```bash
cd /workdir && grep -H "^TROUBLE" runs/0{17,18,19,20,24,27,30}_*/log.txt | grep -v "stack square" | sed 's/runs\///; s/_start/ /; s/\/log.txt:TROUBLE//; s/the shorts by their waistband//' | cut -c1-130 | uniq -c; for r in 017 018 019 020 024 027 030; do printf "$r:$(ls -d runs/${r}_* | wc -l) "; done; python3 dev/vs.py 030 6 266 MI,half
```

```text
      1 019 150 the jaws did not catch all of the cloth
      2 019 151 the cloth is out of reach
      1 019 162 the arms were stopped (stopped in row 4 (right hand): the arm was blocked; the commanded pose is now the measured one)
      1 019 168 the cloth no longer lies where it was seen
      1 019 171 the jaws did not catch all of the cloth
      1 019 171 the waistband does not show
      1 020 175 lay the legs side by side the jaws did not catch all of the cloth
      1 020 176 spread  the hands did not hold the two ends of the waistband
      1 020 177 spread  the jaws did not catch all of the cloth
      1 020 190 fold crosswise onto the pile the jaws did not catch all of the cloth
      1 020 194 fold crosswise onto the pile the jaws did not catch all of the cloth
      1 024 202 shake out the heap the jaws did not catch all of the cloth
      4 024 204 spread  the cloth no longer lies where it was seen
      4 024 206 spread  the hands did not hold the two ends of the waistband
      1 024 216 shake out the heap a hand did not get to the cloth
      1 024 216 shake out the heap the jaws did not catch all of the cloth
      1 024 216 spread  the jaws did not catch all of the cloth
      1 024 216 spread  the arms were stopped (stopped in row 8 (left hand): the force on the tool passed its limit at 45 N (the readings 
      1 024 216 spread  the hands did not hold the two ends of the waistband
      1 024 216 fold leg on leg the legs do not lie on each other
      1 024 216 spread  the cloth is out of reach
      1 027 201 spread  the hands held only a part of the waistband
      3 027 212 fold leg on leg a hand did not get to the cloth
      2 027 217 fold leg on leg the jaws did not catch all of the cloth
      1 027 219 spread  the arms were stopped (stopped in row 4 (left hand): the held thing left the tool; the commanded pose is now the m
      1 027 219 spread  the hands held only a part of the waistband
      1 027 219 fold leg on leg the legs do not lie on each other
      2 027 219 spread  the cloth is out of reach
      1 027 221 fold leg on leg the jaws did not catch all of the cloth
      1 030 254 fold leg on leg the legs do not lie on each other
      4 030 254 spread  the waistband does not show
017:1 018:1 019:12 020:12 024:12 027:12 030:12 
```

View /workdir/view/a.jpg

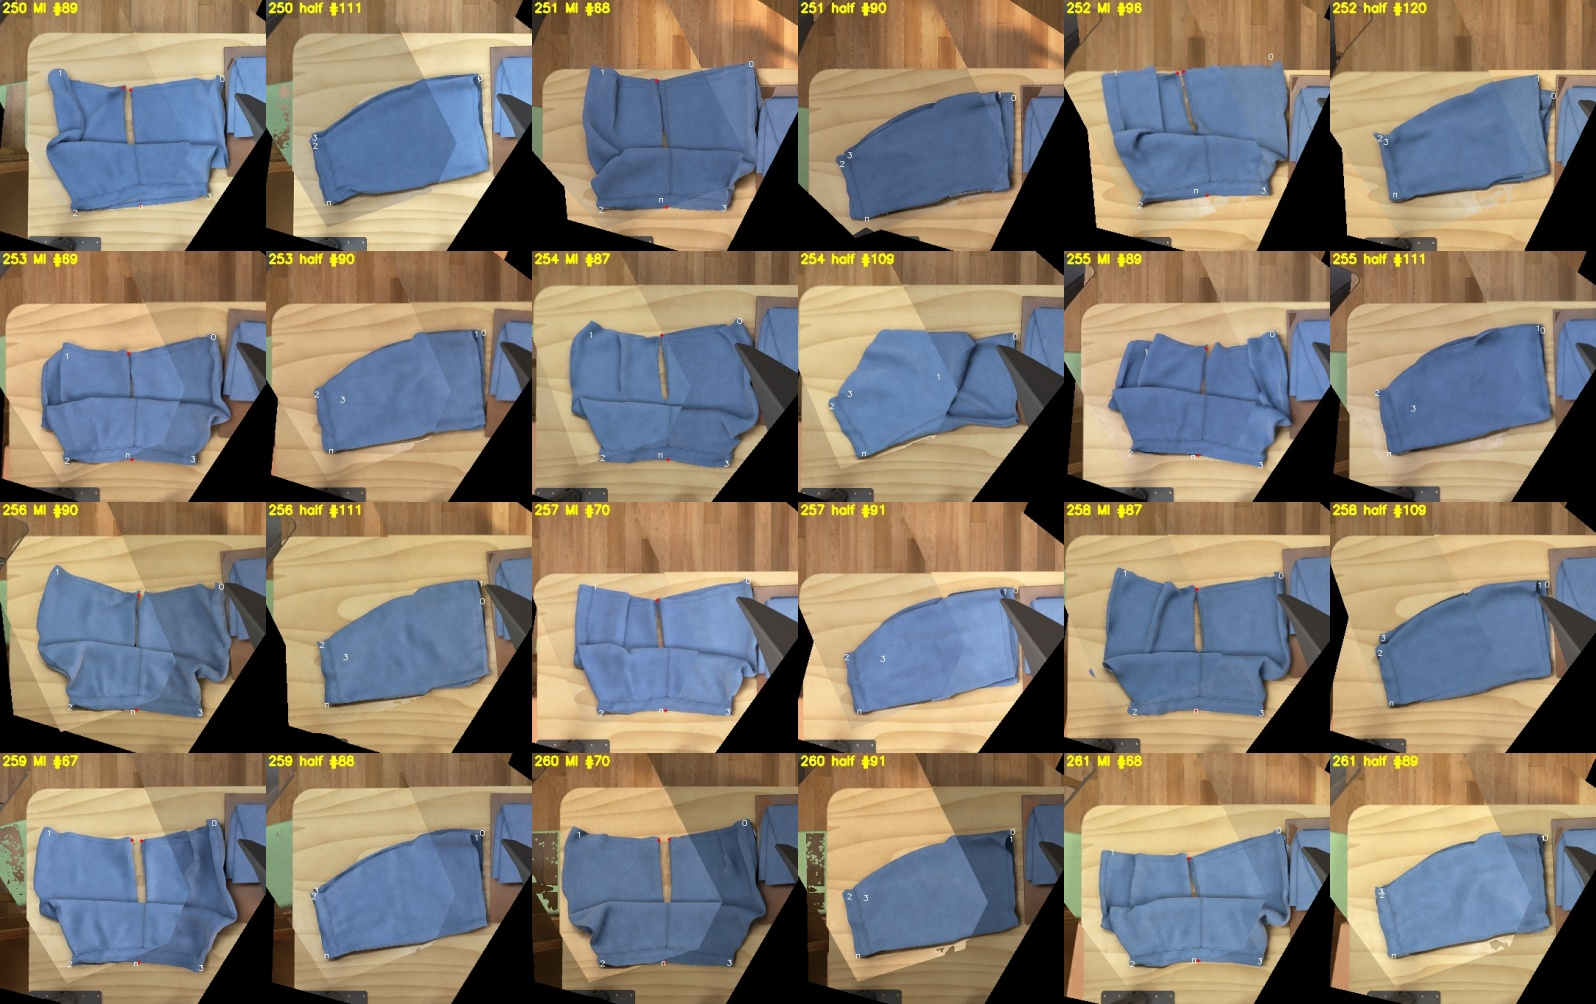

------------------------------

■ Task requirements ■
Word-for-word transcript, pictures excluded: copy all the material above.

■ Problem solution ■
```bash
cd /workdir && grep -H "^TROUBLE" runs/0{17,18,19,20,24,27,30}_*/log.txt | grep -v "stack square" | sed 's/runs\///; s/_start/ /; s/\/log.txt:TROUBLE//; s/the shorts by their waistband//' | cut -c1-130 | uniq -c; for r in 017 018 019 020 024 027 030; do printf "$r:$(ls -d runs/${r}_* | wc -l) "; done; python3 dev/vs.py 030 6 266 MI,half
```

```text
      1 019 150 the jaws did not catch all of the cloth
      2 019 151 the cloth is out of reach
      1 019 162 the arms were stopped (stopped in row 4 (right hand): the arm was blocked; the commanded pose is now the measured one)
      1 019 168 the cloth no longer lies where it was seen
      1 019 171 the jaws did not catch all of the cloth
      1 019 171 the waistband does not show
      1 020 175 lay the legs side by side the jaws did not catch all of the cloth
      1 020 176 spread  the hands did not hold the two ends of the waistband
      1 020 177 spread  the jaws did not catch all of the cloth
      1 020 190 fold crosswise onto the pile the jaws did not catch all of the cloth
      1 020 194 fold crosswise onto the pile the jaws did not catch all of the cloth
      1 024 202 shake out the heap the jaws did not catch all of the cloth
      4 024 204 spread  the cloth no longer lies where it was seen
      4 024 206 spread  the hands did not hold the two ends of the waistband
      1 024 216 shake out the heap a hand did not get to the cloth
      1 024 216 shake out the heap the jaws did not catch all of the cloth
      1 024 216 spread  the jaws did not catch all of the cloth
      1 024 216 spread  the arms were stopped (stopped in row 8 (left hand): the force on the tool passed its limit at 45 N (the readings 
      1 024 216 spread  the hands did not hold the two ends of the waistband
      1 024 216 fold leg on leg the legs do not lie on each other
      1 024 216 spread  the cloth is out of reach
      1 027 201 spread  the hands held only a part of the waistband
      3 027 212 fold leg on leg a hand did not get to the cloth
      2 027 217 fold leg on leg the jaws did not catch all of the cloth
      1 027 219 spread  the arms were stopped (stopped in row 4 (left hand): the held thing left the tool; the commanded pose is now the m
      1 027 219 spread  the hands held only a part of the waistband
      1 027 219 fold leg on leg the legs do not lie on each other
      2 027 219 spread  the cloth is out of reach
      1 027 221 fold leg on leg the jaws did not catch all of the cloth
      1 030 254 fold leg on leg the legs do not lie on each other
      4 030 254 spread  the waistband does not show
017:1 018:1 019:12 020:12 024:12 027:12 030:12 
```

View /workdir/view/a.jpg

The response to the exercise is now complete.